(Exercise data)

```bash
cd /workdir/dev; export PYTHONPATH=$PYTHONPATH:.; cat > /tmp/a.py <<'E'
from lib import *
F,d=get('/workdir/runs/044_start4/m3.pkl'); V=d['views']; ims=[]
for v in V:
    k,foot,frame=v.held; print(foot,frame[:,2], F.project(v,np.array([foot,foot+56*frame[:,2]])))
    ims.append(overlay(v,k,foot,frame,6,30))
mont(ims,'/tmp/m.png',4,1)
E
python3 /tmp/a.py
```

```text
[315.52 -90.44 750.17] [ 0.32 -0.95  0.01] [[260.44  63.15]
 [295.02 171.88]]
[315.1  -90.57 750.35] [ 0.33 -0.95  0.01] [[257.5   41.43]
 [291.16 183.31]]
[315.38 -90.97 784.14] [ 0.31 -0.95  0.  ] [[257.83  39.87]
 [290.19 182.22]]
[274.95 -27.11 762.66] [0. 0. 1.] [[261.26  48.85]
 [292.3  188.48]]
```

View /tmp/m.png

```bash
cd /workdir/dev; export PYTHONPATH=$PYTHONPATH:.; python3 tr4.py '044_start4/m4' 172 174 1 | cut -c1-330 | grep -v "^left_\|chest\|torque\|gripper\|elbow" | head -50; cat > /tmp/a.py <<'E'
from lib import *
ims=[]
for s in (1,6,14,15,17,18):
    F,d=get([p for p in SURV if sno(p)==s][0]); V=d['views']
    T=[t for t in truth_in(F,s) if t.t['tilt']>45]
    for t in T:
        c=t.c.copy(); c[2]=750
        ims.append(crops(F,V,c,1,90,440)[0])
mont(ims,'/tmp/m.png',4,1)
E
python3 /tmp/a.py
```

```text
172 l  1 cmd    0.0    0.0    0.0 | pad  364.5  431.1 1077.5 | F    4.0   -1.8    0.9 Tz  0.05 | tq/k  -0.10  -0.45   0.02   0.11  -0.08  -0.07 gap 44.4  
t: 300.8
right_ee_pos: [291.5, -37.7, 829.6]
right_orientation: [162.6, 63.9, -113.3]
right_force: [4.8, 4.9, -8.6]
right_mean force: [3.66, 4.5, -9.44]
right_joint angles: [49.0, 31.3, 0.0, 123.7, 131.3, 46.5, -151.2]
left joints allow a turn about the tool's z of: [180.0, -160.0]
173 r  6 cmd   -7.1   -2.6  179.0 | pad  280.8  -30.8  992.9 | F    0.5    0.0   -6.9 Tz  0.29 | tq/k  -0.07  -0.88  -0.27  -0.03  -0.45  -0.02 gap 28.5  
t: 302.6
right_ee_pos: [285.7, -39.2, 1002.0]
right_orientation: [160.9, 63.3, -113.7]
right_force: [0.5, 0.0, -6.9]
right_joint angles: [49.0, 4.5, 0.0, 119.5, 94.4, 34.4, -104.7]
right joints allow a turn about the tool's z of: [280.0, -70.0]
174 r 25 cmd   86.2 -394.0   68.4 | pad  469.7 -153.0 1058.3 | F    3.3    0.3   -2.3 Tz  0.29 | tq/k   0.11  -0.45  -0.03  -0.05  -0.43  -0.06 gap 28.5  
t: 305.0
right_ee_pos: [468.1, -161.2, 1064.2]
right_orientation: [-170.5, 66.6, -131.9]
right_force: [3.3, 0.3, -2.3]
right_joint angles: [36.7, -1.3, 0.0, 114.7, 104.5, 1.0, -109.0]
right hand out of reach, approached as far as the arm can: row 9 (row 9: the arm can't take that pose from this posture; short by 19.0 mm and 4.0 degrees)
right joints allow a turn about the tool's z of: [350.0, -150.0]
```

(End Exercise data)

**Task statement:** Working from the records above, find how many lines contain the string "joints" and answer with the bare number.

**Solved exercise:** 3